そういえばその昔、アリタリアのスッチーをしていた同級生は南周りのイタリア線に乗務したそうで、「アリタリアじゃあ、食事の時にコクピットにワインを持ってきてというパイロットもよくいたわよ。」と言っていた。当時はさすがイタリアのエアラインだと感心したが、今ではそんな事は到底できないのではないだろうか。


船の世界でも、1989年にアラスカで”エクソンバルデッツ”号が船長の飲酒と操船ミスで事故を起してから、飲酒の制限が格段に厳しくなった。昔のカーゴボート(在来の定期貨物船)時代は、「港・港にオンナあり」で国内の最終港を出港した翌日は入出港や荷役作業の他、飲み疲れ遊び疲れで船内全体がひっそりとしていたものだが、今の外国人船員が乗る専用船ではそんなマドロス的ロマンも遠い世界の出来事となってしまった。


昨日は学生の現役主将や主務(マネジャー)も挨拶に来ていたが、今では学食でも合宿所でも成人に満たないものは禁酒だそうで、大学生になれば大人扱いされた我々の時代と違う事に驚いた。

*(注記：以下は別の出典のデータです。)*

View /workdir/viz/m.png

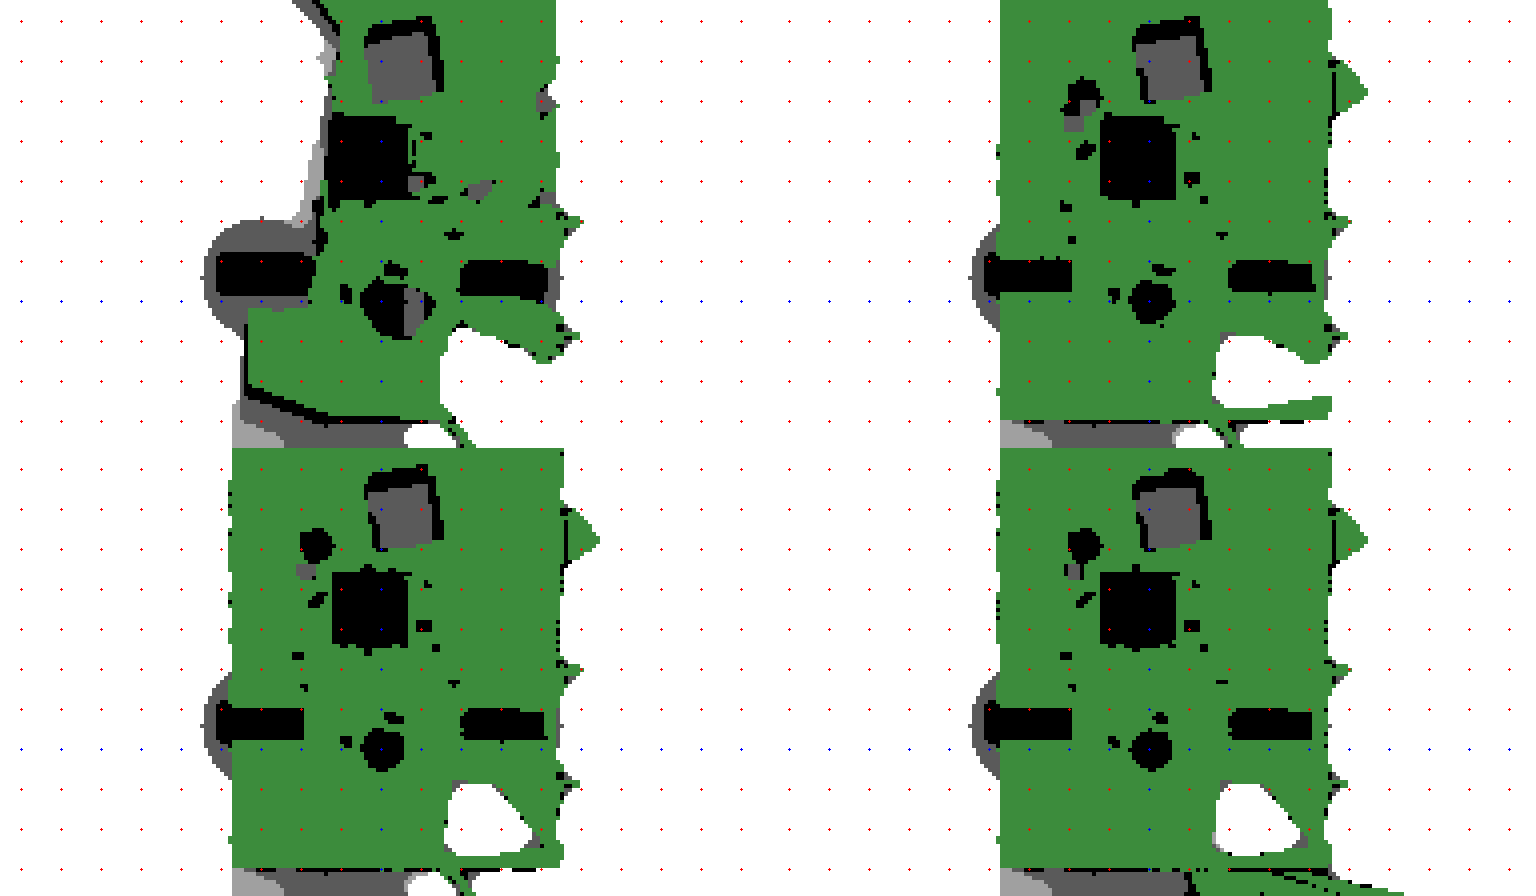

もっとも当時、大学に推薦入学した後にわざわざ高校の制服を着て、大学と高校両方がある神奈川県日吉の街で飲んでは高歌放吟、たばこを吹かし、巡回中の生活指導の高校教師と目が会うたび「オレ大学生だけど、なんか文句あるの?」と身分証明書を提示する遊びをしていた輩もいたから、お世辞にも皆が「大人」と言えるほど成熟していたとは言えないのだが・・・。